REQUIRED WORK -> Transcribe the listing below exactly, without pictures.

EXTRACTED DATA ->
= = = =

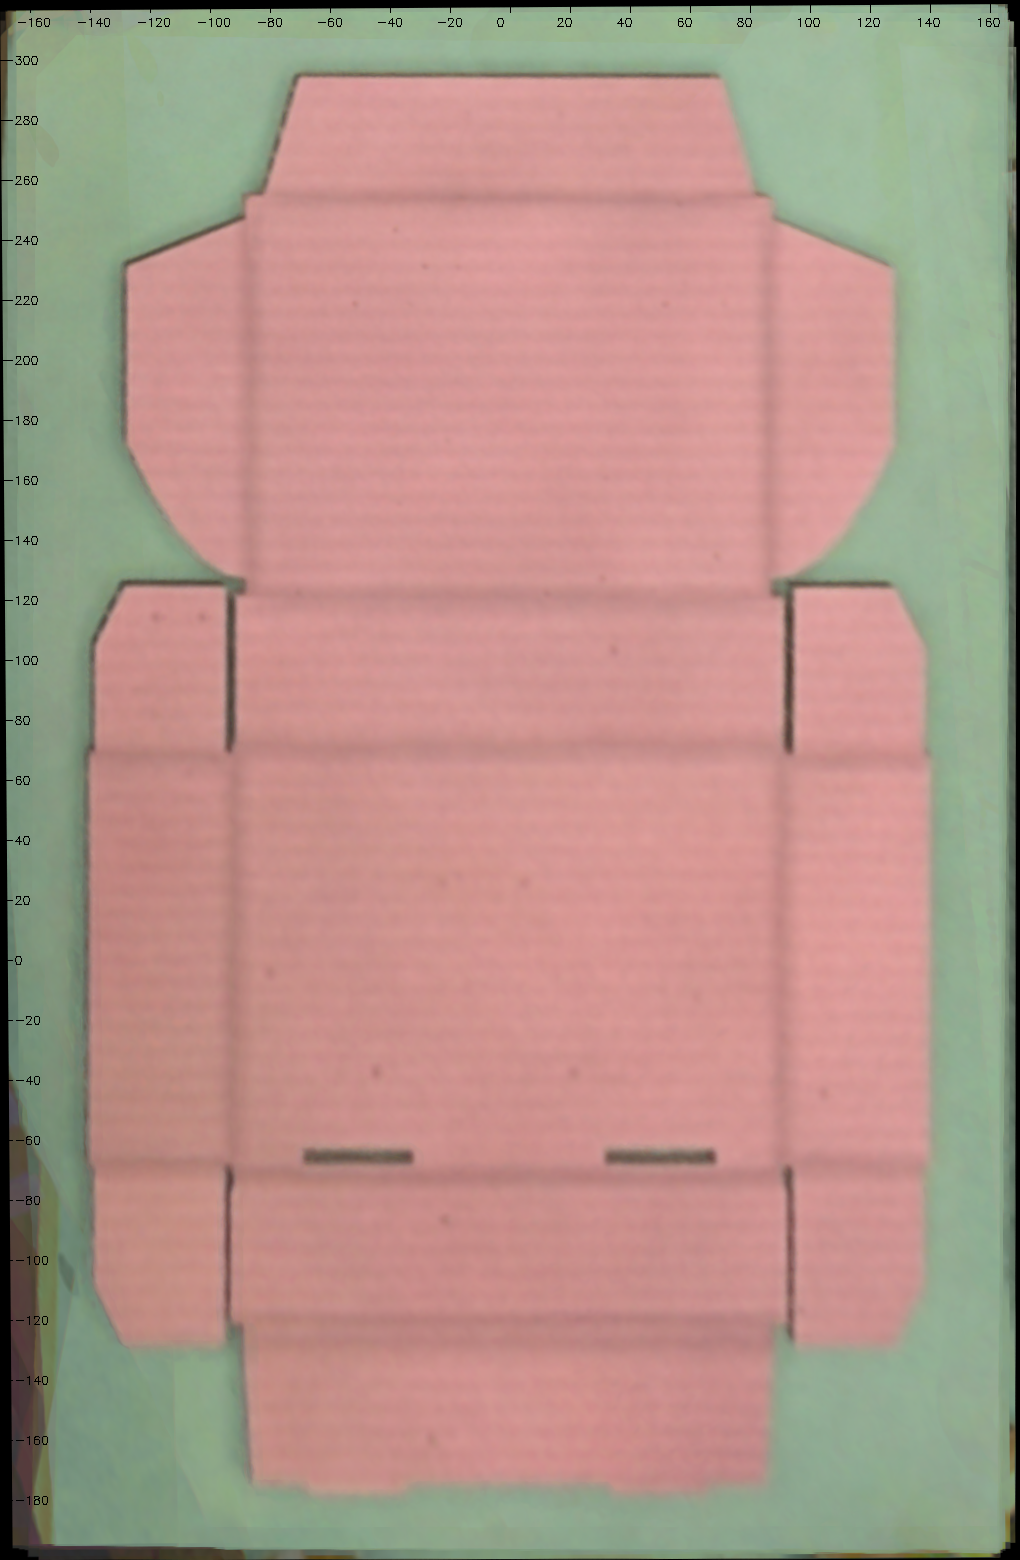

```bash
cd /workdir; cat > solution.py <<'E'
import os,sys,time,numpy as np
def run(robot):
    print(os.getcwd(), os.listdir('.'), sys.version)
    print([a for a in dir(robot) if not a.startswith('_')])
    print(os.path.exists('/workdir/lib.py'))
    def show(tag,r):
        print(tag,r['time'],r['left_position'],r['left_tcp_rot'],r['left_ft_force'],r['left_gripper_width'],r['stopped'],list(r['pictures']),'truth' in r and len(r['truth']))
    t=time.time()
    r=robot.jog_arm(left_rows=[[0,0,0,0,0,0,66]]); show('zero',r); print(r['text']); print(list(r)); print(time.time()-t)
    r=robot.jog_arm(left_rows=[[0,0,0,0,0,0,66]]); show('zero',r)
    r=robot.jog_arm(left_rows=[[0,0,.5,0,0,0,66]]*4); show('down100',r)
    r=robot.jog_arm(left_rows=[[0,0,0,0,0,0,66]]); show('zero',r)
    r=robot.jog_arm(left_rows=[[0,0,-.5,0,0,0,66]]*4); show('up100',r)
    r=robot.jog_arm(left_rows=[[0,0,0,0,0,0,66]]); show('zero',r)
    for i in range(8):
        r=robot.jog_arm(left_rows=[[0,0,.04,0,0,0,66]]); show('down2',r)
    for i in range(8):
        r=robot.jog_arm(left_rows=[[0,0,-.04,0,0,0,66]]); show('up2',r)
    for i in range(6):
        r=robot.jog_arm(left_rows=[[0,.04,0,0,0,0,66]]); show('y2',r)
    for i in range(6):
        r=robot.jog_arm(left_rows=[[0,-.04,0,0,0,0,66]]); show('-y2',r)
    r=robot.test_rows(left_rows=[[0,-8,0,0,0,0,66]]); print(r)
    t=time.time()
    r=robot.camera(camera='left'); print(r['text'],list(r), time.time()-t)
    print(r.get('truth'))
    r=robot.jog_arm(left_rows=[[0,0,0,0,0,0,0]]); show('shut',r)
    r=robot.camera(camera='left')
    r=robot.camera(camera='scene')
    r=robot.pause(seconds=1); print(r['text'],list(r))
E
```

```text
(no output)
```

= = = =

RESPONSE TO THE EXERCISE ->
```bash
cd /workdir; cat > solution.py <<'E'
import os,sys,time,numpy as np
def run(robot):
    print(os.getcwd(), os.listdir('.'), sys.version)
    print([a for a in dir(robot) if not a.startswith('_')])
    print(os.path.exists('/workdir/lib.py'))
    def show(tag,r):
        print(tag,r['time'],r['left_position'],r['left_tcp_rot'],r['left_ft_force'],r['left_gripper_width'],r['stopped'],list(r['pictures']),'truth' in r and len(r['truth']))
    t=time.time()
    r=robot.jog_arm(left_rows=[[0,0,0,0,0,0,66]]); show('zero',r); print(r['text']); print(list(r)); print(time.time()-t)
    r=robot.jog_arm(left_rows=[[0,0,0,0,0,0,66]]); show('zero',r)
    r=robot.jog_arm(left_rows=[[0,0,.5,0,0,0,66]]*4); show('down100',r)
    r=robot.jog_arm(left_rows=[[0,0,0,0,0,0,66]]); show('zero',r)
    r=robot.jog_arm(left_rows=[[0,0,-.5,0,0,0,66]]*4); show('up100',r)
    r=robot.jog_arm(left_rows=[[0,0,0,0,0,0,66]]); show('zero',r)
    for i in range(8):
        r=robot.jog_arm(left_rows=[[0,0,.04,0,0,0,66]]); show('down2',r)
    for i in range(8):
        r=robot.jog_arm(left_rows=[[0,0,-.04,0,0,0,66]]); show('up2',r)
    for i in range(6):
        r=robot.jog_arm(left_rows=[[0,.04,0,0,0,0,66]]); show('y2',r)
    for i in range(6):
        r=robot.jog_arm(left_rows=[[0,-.04,0,0,0,0,66]]); show('-y2',r)
    r=robot.test_rows(left_rows=[[0,-8,0,0,0,0,66]]); print(r)
    t=time.time()
    r=robot.camera(camera='left'); print(r['text'],list(r), time.time()-t)
    print(r.get('truth'))
    r=robot.jog_arm(left_rows=[[0,0,0,0,0,0,0]]); show('shut',r)
    r=robot.camera(camera='left')
    r=robot.camera(camera='scene')
    r=robot.pause(seconds=1); print(r['text'],list(r))
E
```

```text
(no output)
```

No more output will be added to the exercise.